Much has been written about cultural imperialism and the effects
of Britain and British culture on colonized people, but Joseph
McLaughlin suggests that the influence worked both ways. Focusing
on the relationship between the literature of British imperialism
and turn-of-the-century metropolitan culture, Writing the Urban
Jungle offers an account of the cultural confusion caused by
bringing the foreign home.
Narrative, plots, and language formerly used to describe the
colonies, McLaughlin argues, became ways of reading and writing
about life in London, "that great cesspool into which all loungers
and idlers of the Empire are irresistibly drained," as Arthur Conan
Doyle's Dr. Watson describes it in A Study in Scarlet (1887), the
initial Sherlock Holmes tale.

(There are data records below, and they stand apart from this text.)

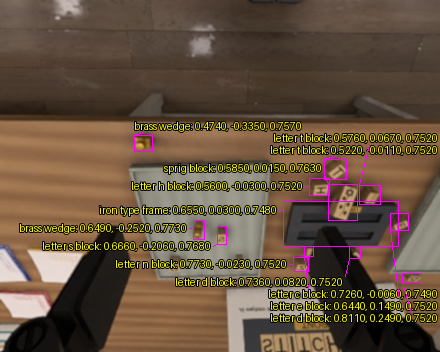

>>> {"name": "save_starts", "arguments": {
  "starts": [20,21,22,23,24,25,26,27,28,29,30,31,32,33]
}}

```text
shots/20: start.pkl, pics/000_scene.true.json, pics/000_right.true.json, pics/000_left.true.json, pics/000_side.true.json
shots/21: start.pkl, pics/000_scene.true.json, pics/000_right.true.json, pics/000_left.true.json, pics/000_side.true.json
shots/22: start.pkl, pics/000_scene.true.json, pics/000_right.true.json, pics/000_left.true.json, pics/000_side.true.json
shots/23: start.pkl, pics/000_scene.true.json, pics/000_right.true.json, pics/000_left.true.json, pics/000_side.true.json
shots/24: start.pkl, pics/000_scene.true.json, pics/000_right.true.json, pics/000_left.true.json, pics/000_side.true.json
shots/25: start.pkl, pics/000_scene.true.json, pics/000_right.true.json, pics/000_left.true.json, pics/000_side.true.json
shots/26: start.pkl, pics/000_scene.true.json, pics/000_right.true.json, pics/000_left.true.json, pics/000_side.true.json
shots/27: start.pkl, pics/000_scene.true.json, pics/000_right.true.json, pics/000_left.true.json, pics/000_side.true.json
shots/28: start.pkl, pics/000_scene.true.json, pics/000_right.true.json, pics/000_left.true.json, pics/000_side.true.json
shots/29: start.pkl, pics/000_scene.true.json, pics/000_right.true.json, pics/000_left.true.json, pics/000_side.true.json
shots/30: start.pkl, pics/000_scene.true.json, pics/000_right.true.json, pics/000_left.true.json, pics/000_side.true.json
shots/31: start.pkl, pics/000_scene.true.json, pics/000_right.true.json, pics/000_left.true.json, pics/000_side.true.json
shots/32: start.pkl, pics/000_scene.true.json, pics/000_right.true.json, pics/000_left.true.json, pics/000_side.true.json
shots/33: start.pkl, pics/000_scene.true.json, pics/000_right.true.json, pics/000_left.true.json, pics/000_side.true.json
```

Canonical and popular literature by
Doyle, Margaret Harkness, Joseph Conrad, and T. S. Eliot, and the
literature of social reform and urban ethnography by General
William Booth of the Salvation Army and Jack London all display
this inversion of colonial rhetoric. By deploying the metaphor of
"the urban jungle," these writers reconfigure the urban poor as "a
new race of city savages" and read urban culture as a "Darkest
England," an Africa-like place rife with danger and novel
possibilities.
Drawing from and extending the field of criticism pioneered by
Edward Said, Writing the Urban Jungle presents a powerful new
paradigm for reading late-Victorian, modernist, and postcolonial
literary and historical texts. It also provides a fresh tool for
urban anthropologists working in our own fin-de-siecle.